Molecular characterization and meta-analysis of gut microbial communities illustrate enrichment of prevotella and megasphaera in Indian subjects
Bhute, Shrikant ; Pande, Pranav ; Shetty, Sudarshan A. ; Shelar, Rahul ; Mane, Sachin ; Kumbhare, Shreyas V. ; Gawali, Ashwini ; Makhani, Hemal ; Navandar, Mohit ; Dhotre, Dhiraj ; Lubree, Himangi ; Agarwal, Dhiraj ; Patil, Rutuja ; Ozarkar, Shantanu ; Ghaskadbi, Saroj ; Yajnik, Chittaranjan ; Juvekar, Sanjay ; Makharia, Govind K. ; Shouche, Yogesh S. - \ 2016
Frontiers in Microbiology 7 (2016)MAY. - ISSN 1664-302X
16S rRNA amplicon - Indian subjects - Prevotella and Megasphaera - QPCR
The gut microbiome has varied impact on the wellbeing of humans. It is influenced by different factors such as age, dietary habits, socio-economic status, geographic location, and genetic makeup of individuals. For devising microbiome-based therapies, it is crucial to identify population specific features of the gut microbiome. Indian population is one of the most ethnically, culturally, and geographically diverse, but the gut microbiome features remain largely unknown. The present study describes gut microbial communities of healthy Indian subjects and compares it with the microbiota from other populations. Based on large differences in alpha diversity indices, abundance of 11 bacterial phyla and individual specific OTUs, we report inter-individual variations in gut microbial communities of these subjects. While the gut microbiome of Indians is different from that of Americans, it shared high similarity to individuals from the Indian subcontinent i.e., Bangladeshi.

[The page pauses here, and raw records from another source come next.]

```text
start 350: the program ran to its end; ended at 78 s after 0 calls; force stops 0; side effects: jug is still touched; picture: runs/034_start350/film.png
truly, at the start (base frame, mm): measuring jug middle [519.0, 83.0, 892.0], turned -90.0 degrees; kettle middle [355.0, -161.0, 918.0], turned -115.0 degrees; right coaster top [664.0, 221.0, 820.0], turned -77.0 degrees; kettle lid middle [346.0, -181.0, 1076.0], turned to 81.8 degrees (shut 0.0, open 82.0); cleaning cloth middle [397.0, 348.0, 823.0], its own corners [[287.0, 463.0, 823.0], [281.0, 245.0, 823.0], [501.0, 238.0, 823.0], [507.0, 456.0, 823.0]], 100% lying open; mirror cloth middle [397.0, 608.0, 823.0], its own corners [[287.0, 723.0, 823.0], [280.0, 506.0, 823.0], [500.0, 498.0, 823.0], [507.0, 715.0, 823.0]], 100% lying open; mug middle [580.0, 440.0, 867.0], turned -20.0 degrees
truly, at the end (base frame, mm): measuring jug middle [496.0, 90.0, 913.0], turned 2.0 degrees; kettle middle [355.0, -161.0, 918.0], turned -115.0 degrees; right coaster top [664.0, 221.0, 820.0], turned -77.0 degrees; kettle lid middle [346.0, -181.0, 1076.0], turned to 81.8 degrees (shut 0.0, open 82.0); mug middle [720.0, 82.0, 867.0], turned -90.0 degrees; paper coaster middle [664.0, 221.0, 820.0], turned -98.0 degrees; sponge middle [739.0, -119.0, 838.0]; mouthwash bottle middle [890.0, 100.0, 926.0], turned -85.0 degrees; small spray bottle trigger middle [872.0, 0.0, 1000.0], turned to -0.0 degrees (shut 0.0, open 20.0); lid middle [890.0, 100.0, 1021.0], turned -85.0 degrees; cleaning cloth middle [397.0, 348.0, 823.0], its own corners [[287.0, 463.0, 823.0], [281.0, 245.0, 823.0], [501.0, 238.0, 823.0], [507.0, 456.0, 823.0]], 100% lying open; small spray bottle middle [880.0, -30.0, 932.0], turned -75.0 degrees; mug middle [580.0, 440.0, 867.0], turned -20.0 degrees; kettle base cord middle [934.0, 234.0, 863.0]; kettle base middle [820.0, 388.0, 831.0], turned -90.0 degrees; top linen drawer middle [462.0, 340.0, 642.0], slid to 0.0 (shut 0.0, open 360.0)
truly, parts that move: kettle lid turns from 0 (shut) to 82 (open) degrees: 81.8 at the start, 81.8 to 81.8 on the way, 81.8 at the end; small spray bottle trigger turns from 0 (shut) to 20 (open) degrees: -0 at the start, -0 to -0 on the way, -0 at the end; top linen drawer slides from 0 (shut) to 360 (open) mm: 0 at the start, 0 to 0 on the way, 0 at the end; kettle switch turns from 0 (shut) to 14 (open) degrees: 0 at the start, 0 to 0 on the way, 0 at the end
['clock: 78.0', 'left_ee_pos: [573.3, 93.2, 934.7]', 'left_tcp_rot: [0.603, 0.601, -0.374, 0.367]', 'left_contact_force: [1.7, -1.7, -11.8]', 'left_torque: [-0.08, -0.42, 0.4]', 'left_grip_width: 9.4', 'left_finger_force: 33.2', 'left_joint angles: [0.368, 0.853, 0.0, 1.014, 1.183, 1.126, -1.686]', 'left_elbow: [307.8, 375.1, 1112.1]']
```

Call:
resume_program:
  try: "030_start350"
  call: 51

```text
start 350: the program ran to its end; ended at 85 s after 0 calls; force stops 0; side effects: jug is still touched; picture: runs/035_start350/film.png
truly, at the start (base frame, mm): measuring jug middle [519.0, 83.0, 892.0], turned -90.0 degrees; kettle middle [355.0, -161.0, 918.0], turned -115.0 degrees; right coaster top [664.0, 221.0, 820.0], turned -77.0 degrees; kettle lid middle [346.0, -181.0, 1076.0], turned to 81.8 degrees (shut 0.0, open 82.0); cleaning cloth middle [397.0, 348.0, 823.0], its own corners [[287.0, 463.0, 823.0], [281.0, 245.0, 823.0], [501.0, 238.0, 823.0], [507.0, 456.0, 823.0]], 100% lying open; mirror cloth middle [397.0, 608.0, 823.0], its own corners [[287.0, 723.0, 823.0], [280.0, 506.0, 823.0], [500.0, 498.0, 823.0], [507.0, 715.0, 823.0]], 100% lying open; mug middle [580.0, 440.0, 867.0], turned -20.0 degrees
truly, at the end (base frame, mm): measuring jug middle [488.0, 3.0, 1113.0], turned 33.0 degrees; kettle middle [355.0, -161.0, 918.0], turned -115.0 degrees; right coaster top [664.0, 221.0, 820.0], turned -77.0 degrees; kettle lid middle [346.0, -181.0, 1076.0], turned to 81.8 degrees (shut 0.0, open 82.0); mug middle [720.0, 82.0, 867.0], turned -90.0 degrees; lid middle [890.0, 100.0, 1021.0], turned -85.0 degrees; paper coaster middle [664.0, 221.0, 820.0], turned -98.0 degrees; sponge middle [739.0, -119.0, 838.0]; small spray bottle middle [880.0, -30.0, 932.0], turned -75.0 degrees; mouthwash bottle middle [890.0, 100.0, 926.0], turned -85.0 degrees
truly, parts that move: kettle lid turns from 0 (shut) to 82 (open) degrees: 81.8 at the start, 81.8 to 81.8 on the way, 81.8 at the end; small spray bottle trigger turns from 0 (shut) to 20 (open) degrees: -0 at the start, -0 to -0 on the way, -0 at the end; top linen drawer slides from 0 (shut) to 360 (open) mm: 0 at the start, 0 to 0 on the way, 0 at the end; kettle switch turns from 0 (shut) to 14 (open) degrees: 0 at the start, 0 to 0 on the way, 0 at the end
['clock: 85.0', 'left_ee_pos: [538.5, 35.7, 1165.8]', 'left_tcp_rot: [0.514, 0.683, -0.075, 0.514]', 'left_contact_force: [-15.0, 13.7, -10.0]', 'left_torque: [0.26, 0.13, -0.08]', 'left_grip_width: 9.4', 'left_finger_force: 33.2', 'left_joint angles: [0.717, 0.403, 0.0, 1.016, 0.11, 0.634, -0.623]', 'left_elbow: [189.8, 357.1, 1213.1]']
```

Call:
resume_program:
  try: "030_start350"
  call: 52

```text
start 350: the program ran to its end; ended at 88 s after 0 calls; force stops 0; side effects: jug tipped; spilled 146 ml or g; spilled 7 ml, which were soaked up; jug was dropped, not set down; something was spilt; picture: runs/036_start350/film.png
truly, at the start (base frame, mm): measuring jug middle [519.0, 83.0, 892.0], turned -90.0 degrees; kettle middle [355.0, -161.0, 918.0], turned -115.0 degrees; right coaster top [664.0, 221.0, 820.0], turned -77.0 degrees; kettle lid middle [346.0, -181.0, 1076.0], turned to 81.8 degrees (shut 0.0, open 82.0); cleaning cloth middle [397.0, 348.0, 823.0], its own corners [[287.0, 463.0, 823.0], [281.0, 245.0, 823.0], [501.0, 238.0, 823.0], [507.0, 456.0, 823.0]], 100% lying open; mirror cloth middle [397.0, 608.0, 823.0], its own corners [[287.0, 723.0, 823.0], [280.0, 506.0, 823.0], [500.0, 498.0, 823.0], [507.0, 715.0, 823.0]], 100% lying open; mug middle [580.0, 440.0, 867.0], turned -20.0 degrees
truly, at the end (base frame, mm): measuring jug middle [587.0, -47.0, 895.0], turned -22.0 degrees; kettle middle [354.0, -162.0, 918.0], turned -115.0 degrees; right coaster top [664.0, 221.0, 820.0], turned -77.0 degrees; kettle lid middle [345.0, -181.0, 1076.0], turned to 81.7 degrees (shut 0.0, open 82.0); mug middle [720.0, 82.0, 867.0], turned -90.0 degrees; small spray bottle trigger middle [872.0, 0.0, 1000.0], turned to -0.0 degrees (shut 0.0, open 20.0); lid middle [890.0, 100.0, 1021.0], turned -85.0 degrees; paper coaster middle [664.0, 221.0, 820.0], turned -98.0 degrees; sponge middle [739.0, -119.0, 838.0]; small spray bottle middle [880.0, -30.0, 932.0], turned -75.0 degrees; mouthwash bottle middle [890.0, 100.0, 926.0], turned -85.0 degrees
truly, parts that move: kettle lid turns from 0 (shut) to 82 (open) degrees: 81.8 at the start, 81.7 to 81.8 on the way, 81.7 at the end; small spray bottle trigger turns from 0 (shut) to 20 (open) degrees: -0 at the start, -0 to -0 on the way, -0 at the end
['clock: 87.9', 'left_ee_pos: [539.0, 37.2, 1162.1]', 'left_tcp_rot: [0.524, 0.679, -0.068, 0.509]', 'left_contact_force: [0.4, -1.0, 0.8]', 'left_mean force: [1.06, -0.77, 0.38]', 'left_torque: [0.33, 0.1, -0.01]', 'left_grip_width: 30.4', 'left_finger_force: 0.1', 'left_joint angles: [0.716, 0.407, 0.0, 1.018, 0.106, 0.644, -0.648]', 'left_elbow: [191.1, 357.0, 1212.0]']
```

Distinctive feature of Indian gut microbiota is the predominance of genus Prevotella and Megasphaera. Further, when compared with other non-human primates, it appears that Indians share more OTUs with omnivorous mammals. Our metagenomic imputation indicates higher potential for glycan biosynthesis and xenobiotic metabolism in these subjects. Our study indicates urgent need of identification of population specific microbiome biomarkers of Indian subpopulations to have more holistic view of the Indian gut microbiome and its health implications.